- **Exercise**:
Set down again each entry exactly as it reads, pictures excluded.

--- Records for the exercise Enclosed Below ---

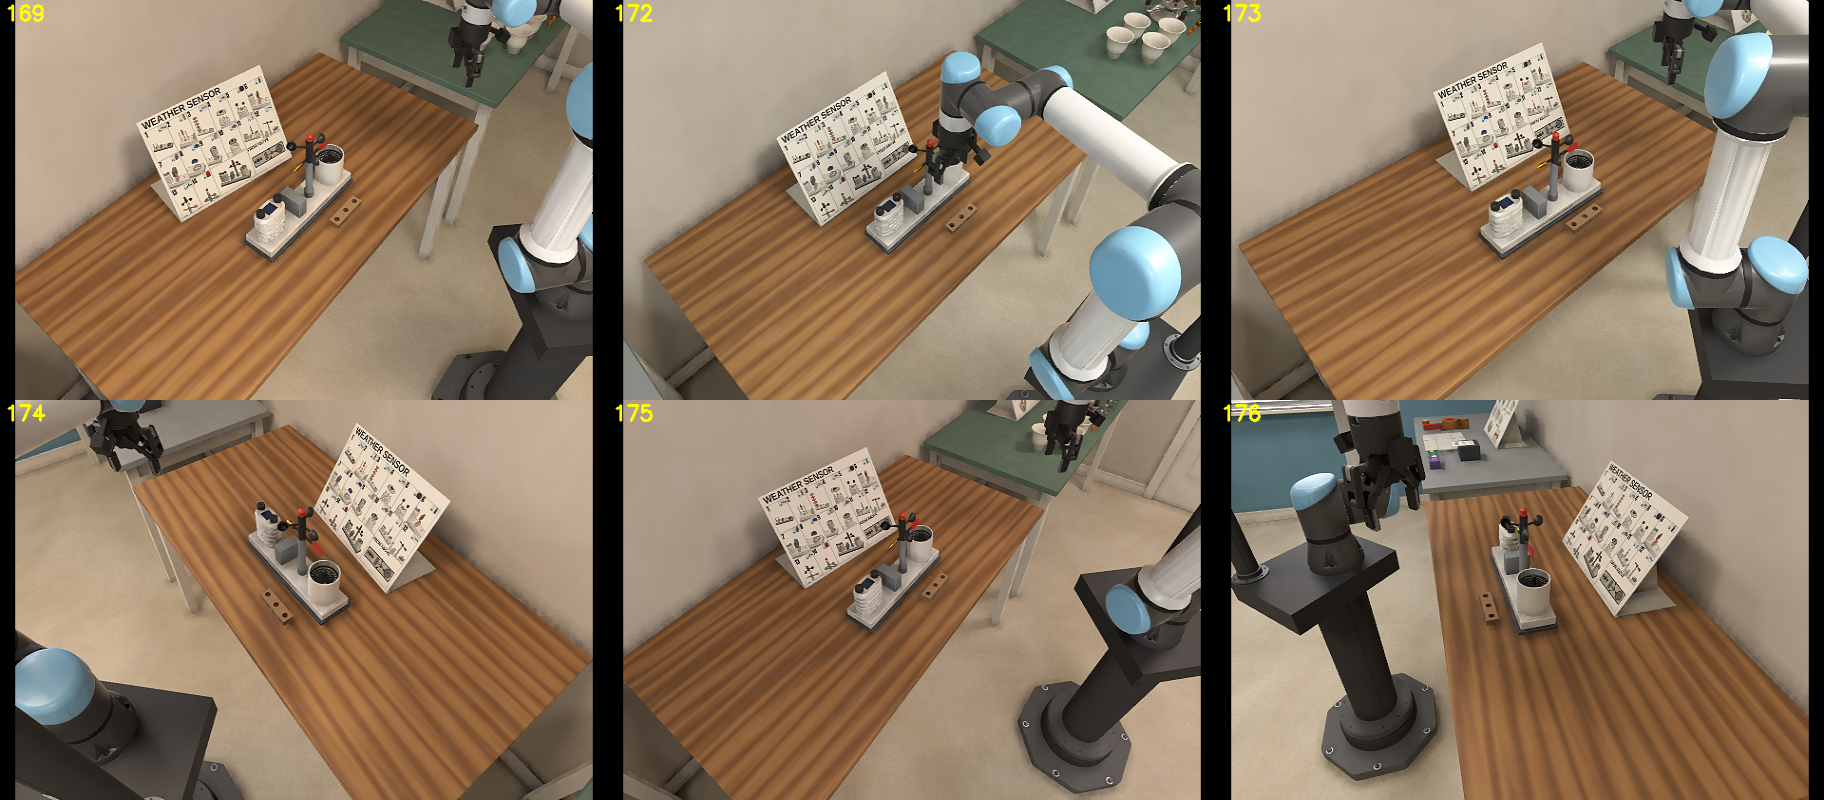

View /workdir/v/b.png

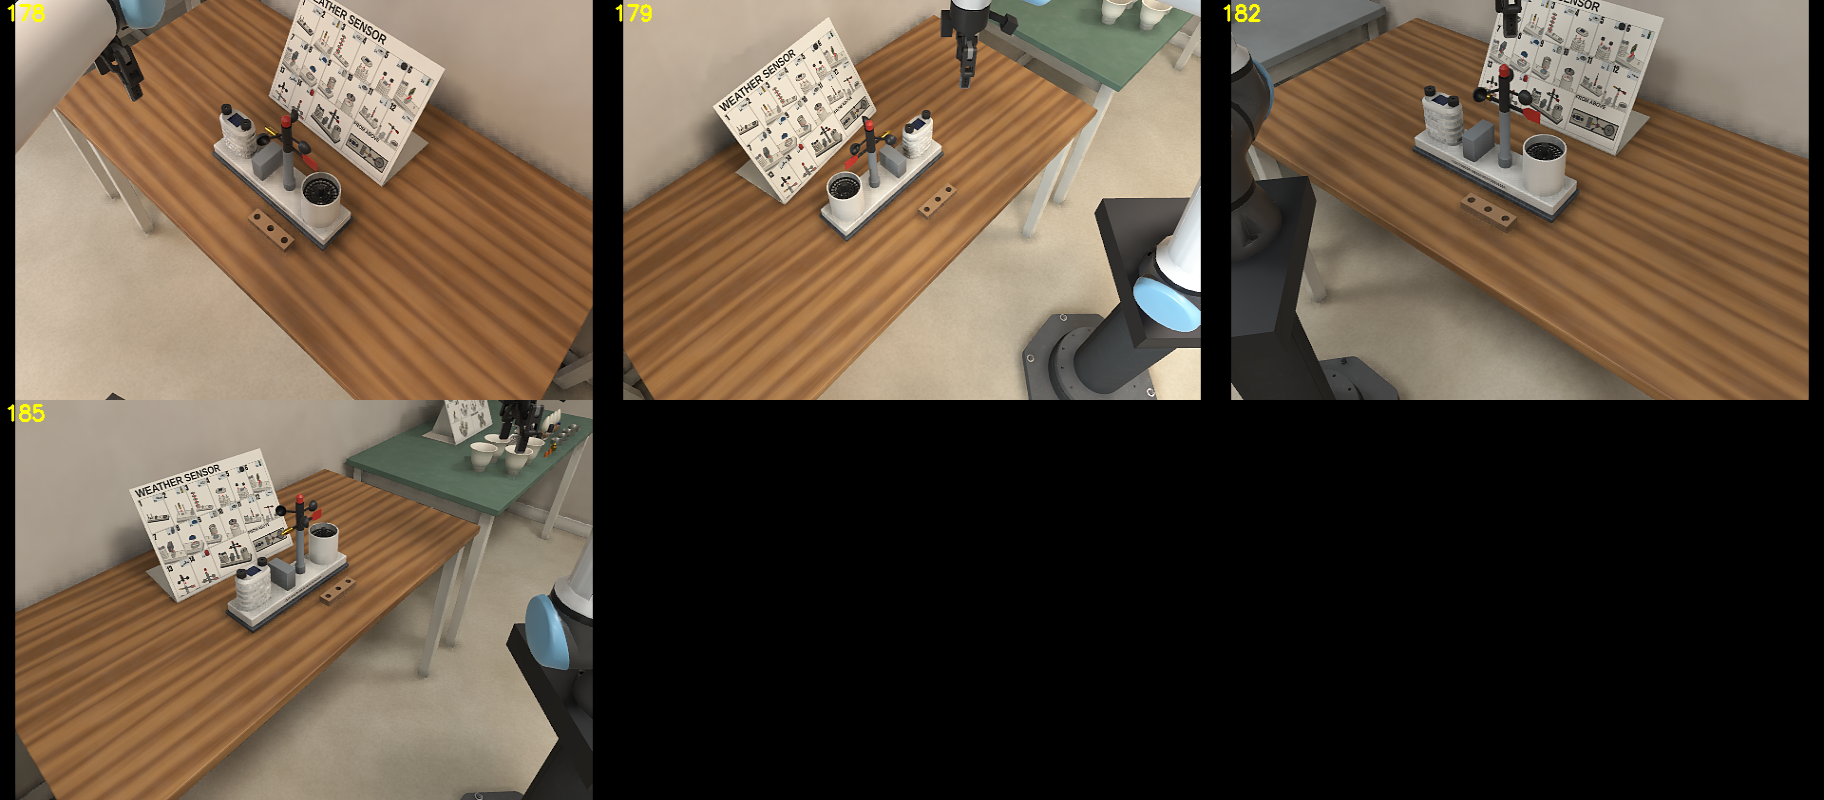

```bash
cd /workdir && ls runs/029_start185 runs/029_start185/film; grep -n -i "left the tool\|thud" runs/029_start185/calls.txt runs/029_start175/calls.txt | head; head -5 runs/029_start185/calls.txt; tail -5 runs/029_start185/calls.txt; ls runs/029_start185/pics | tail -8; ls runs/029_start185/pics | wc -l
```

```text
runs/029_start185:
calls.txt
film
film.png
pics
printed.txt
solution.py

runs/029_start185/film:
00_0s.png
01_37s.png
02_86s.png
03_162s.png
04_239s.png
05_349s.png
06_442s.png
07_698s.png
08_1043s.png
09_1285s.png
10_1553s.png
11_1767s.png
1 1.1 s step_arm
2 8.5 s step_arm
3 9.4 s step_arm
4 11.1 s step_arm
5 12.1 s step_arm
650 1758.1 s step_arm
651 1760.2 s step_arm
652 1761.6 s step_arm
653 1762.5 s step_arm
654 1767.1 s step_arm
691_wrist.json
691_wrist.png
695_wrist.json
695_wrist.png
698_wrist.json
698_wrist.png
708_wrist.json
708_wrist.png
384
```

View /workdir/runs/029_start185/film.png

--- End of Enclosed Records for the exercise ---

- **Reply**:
View /workdir/v/b.png


```bash
cd /workdir && ls runs/029_start185 runs/029_start185/film; grep -n -i "left the tool\|thud" runs/029_start185/calls.txt runs/029_start175/calls.txt | head; head -5 runs/029_start185/calls.txt; tail -5 runs/029_start185/calls.txt; ls runs/029_start185/pics | tail -8; ls runs/029_start185/pics | wc -l
```

```text
runs/029_start185:
calls.txt
film
film.png
pics
printed.txt
solution.py

runs/029_start185/film:
00_0s.png
01_37s.png
02_86s.png
03_162s.png
04_239s.png
05_349s.png
06_442s.png
07_698s.png
08_1043s.png
09_1285s.png
10_1553s.png
11_1767s.png
1 1.1 s step_arm
2 8.5 s step_arm
3 9.4 s step_arm
4 11.1 s step_arm
5 12.1 s step_arm
650 1758.1 s step_arm
651 1760.2 s step_arm
652 1761.6 s step_arm
653 1762.5 s step_arm
654 1767.1 s step_arm
691_wrist.json
691_wrist.png
695_wrist.json
695_wrist.png
698_wrist.json
698_wrist.png
708_wrist.json
708_wrist.png
384
```

View /workdir/runs/029_start185/film.png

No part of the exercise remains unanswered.